The multiple regression and correlational data in Table 5 did not indicate increased vulnerability to socioenvironmental risk in the prenatally exposed group; the Multiple R’s for the regressions and correlation coefficients for the cumulative risk index were generally slightly higher in the non-exposed group. Since the coefficients of variation for the risk factors were similar for the two groups (Table 2), this difference in effect size cannot be attributed to restriction of range in the exposed group. By contrast, the data from the dose-response analyses indicate that the dampening of the effect of exposure to three or fewer risk factors in the non-exposed group was not found in the prenatally-exposed group. For most endpoints, each additional risk factor was associated with poorer cognitive performance and increased behavior problems in a linear fashion among the substance-exposed children. Moreover, for the one endpoint where a threshold was observed—Delinquent behavior—behavior problems increased at a lower threshold (≥3 risk factors) than among the non-exposed children. Another indication of increased vulnerability is the finding that cumulative risk was associated with increased Internalizing behavior problems only for the prenatally-exposed children. In addition, the data in Table 3 suggests that multiple risk factors are more likely to occur together in the families of the substance-exposed children. Although parental substance abuse, life stress, and maternal depression are moderately intercorrelated in both groups, for the prenatally-exposed children quality of parenting, the principal protective factor for Externalizing behavior problems, was also more correlated with SES, caregiver depression, and substance abuse, increasing the likelihood of the co-occurrence of multiple risks for the children in that group.

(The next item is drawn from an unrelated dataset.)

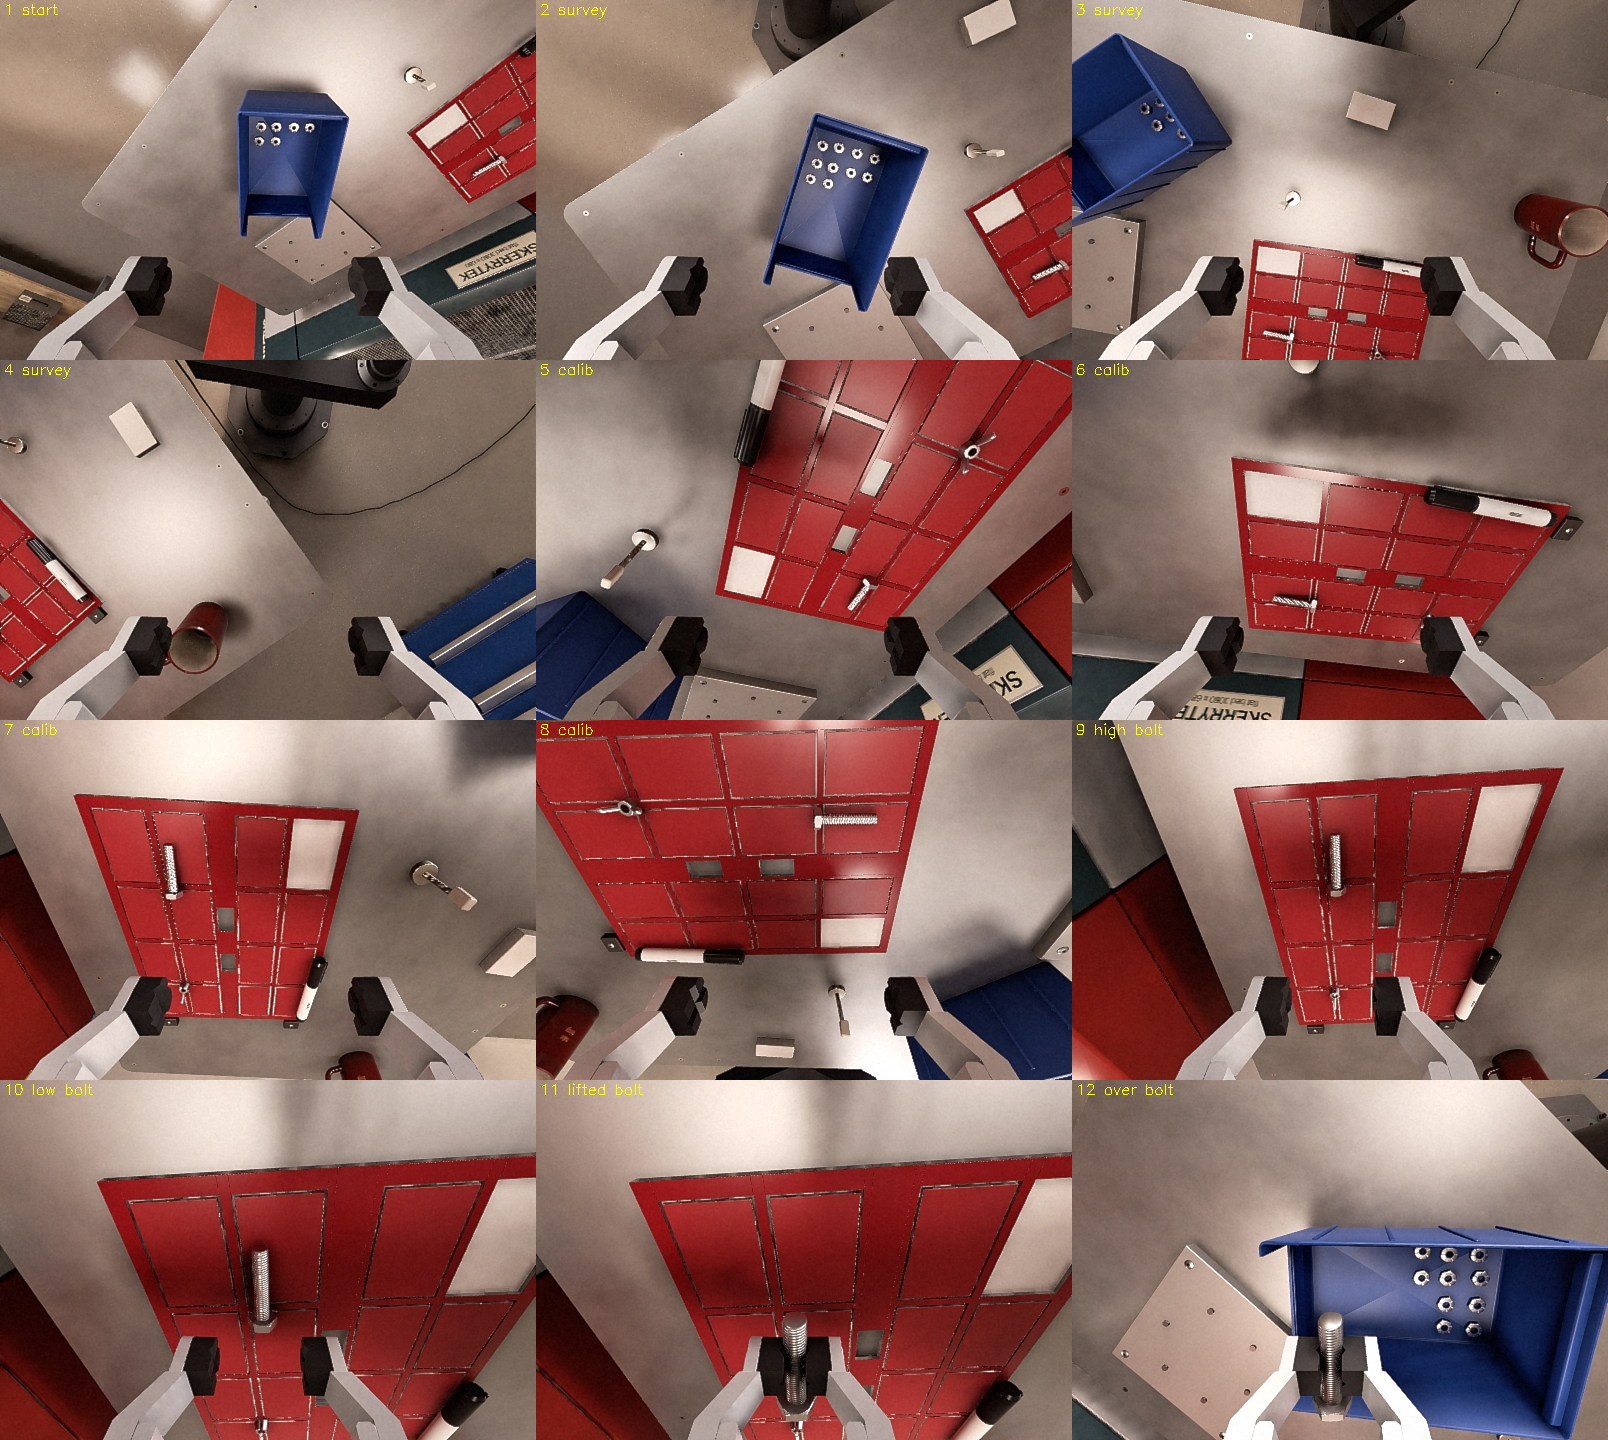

In interpreting the findings, certain limitations of the study should be noted. Because the focus of the study was on economically disadvantaged, inner-city, African American families, one must be cautious about generalizing from these findings to other populations, who may have greater access to community or other forms of social support. Since prenatal substance exposure is associated with prematurity and reduced birth weight, the exclusion of very low birth weight and severe preterm deliveries may have reduced the number of more severely affected children in the cohort. In addition, although moderating effects of gender on externalizing behaviors have been reported in children prenatally exposed to alcohol and cocaine (Nordstrom Bailey et al., 2005), we did not examine the interaction between gender and prenatal substance exposure in this study, because the cell sizes in such analyses would have been unduly small. Nordstorm Bailey et al.’s data also suggest that prenatal alcohol exposure may moderate prenatal cocaine effects on teacher-reported child externalizing behavior. We did not examine the effects of prenatal alcohol and cocaine exposure separately, however, in order to optimize cell sample sizes and because our hypothesis regarding fetal patterning focused on the impact of substance exposure generally on vulnerability to socioenvironmental risk.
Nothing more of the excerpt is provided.